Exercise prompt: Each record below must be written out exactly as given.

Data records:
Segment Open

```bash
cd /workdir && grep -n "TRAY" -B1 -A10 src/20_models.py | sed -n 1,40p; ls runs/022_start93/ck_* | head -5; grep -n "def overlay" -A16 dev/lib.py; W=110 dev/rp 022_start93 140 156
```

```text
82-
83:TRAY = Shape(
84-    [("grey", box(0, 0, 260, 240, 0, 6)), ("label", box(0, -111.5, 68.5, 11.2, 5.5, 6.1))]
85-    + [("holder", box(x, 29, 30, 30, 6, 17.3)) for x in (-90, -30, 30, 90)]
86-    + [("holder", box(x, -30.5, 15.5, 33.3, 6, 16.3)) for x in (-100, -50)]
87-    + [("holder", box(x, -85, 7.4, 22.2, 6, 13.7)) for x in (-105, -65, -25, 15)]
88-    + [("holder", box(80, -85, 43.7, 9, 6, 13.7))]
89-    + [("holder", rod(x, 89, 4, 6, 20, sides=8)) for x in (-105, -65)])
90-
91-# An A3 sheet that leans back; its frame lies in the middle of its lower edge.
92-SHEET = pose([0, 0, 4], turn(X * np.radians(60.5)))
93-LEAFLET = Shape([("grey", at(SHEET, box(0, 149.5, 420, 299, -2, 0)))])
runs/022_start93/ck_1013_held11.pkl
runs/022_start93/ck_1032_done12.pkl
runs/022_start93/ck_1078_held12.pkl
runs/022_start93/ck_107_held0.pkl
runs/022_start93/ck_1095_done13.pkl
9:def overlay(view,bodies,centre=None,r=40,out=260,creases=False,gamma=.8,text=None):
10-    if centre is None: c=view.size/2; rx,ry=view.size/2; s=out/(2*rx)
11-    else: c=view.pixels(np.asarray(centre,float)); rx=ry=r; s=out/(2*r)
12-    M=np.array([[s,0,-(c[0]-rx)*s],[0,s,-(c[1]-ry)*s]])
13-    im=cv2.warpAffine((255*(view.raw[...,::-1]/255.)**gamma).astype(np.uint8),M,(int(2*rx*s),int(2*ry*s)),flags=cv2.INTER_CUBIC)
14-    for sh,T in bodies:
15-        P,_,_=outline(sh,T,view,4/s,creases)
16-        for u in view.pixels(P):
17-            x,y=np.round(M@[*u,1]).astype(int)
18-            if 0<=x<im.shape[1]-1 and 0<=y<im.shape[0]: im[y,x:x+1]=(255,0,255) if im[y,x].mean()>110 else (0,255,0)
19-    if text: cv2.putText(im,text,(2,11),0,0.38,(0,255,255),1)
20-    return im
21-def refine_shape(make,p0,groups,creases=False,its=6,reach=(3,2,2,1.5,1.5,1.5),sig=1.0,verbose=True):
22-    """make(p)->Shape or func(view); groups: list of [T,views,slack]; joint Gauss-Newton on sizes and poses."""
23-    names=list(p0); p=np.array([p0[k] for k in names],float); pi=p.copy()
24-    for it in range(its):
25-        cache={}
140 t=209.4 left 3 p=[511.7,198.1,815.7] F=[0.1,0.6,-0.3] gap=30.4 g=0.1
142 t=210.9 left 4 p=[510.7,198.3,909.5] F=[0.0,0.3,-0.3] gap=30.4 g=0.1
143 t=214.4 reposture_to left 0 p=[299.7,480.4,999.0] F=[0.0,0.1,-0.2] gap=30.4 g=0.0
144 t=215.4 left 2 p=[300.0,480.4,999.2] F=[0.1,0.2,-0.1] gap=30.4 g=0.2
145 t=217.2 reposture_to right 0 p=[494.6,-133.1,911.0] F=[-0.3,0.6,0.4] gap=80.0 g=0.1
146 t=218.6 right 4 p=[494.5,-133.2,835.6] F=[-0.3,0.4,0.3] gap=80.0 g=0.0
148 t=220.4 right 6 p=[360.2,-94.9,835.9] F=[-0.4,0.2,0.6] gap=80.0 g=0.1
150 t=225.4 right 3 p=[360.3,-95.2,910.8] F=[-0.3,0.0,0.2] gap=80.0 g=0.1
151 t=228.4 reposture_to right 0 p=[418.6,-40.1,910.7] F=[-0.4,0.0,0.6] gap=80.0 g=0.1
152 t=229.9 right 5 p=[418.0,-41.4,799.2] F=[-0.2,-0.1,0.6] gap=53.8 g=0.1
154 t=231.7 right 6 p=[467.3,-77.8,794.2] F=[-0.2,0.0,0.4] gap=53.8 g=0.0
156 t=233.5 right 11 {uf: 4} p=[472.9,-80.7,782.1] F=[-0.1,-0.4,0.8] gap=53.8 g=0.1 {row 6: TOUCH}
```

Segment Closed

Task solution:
```bash
cd /workdir && grep -n "TRAY" -B1 -A10 src/20_models.py | sed -n 1,40p; ls runs/022_start93/ck_* | head -5; grep -n "def overlay" -A16 dev/lib.py; W=110 dev/rp 022_start93 140 156
```

```text
82-
83:TRAY = Shape(
84-    [("grey", box(0, 0, 260, 240, 0, 6)), ("label", box(0, -111.5, 68.5, 11.2, 5.5, 6.1))]
85-    + [("holder", box(x, 29, 30, 30, 6, 17.3)) for x in (-90, -30, 30, 90)]
86-    + [("holder", box(x, -30.5, 15.5, 33.3, 6, 16.3)) for x in (-100, -50)]
87-    + [("holder", box(x, -85, 7.4, 22.2, 6, 13.7)) for x in (-105, -65, -25, 15)]
88-    + [("holder", box(80, -85, 43.7, 9, 6, 13.7))]
89-    + [("holder", rod(x, 89, 4, 6, 20, sides=8)) for x in (-105, -65)])
90-
91-# An A3 sheet that leans back; its frame lies in the middle of its lower edge.
92-SHEET = pose([0, 0, 4], turn(X * np.radians(60.5)))
93-LEAFLET = Shape([("grey", at(SHEET, box(0, 149.5, 420, 299, -2, 0)))])
runs/022_start93/ck_1013_held11.pkl
runs/022_start93/ck_1032_done12.pkl
runs/022_start93/ck_1078_held12.pkl
runs/022_start93/ck_107_held0.pkl
runs/022_start93/ck_1095_done13.pkl
9:def overlay(view,bodies,centre=None,r=40,out=260,creases=False,gamma=.8,text=None):
10-    if centre is None: c=view.size/2; rx,ry=view.size/2; s=out/(2*rx)
11-    else: c=view.pixels(np.asarray(centre,float)); rx=ry=r; s=out/(2*r)
12-    M=np.array([[s,0,-(c[0]-rx)*s],[0,s,-(c[1]-ry)*s]])
13-    im=cv2.warpAffine((255*(view.raw[...,::-1]/255.)**gamma).astype(np.uint8),M,(int(2*rx*s),int(2*ry*s)),flags=cv2.INTER_CUBIC)
14-    for sh,T in bodies:
15-        P,_,_=outline(sh,T,view,4/s,creases)
16-        for u in view.pixels(P):
17-            x,y=np.round(M@[*u,1]).astype(int)
18-            if 0<=x<im.shape[1]-1 and 0<=y<im.shape[0]: im[y,x:x+1]=(255,0,255) if im[y,x].mean()>110 else (0,255,0)
19-    if text: cv2.putText(im,text,(2,11),0,0.38,(0,255,255),1)
20-    return im
21-def refine_shape(make,p0,groups,creases=False,its=6,reach=(3,2,2,1.5,1.5,1.5),sig=1.0,verbose=True):
22-    """make(p)->Shape or func(view); groups: list of [T,views,slack]; joint Gauss-Newton on sizes and poses."""
23-    names=list(p0); p=np.array([p0[k] for k in names],float); pi=p.copy()
24-    for it in range(its):
25-        cache={}
140 t=209.4 left 3 p=[511.7,198.1,815.7] F=[0.1,0.6,-0.3] gap=30.4 g=0.1
142 t=210.9 left 4 p=[510.7,198.3,909.5] F=[0.0,0.3,-0.3] gap=30.4 g=0.1
143 t=214.4 reposture_to left 0 p=[299.7,480.4,999.0] F=[0.0,0.1,-0.2] gap=30.4 g=0.0
144 t=215.4 left 2 p=[300.0,480.4,999.2] F=[0.1,0.2,-0.1] gap=30.4 g=0.2
145 t=217.2 reposture_to right 0 p=[494.6,-133.1,911.0] F=[-0.3,0.6,0.4] gap=80.0 g=0.1
146 t=218.6 right 4 p=[494.5,-133.2,835.6] F=[-0.3,0.4,0.3] gap=80.0 g=0.0
148 t=220.4 right 6 p=[360.2,-94.9,835.9] F=[-0.4,0.2,0.6] gap=80.0 g=0.1
150 t=225.4 right 3 p=[360.3,-95.2,910.8] F=[-0.3,0.0,0.2] gap=80.0 g=0.1
151 t=228.4 reposture_to right 0 p=[418.6,-40.1,910.7] F=[-0.4,0.0,0.6] gap=80.0 g=0.1
152 t=229.9 right 5 p=[418.0,-41.4,799.2] F=[-0.2,-0.1,0.6] gap=53.8 g=0.1
154 t=231.7 right 6 p=[467.3,-77.8,794.2] F=[-0.2,0.0,0.4] gap=53.8 g=0.0
156 t=233.5 right 11 {uf: 4} p=[472.9,-80.7,782.1] F=[-0.1,-0.4,0.8] gap=53.8 g=0.1 {row 6: TOUCH}
```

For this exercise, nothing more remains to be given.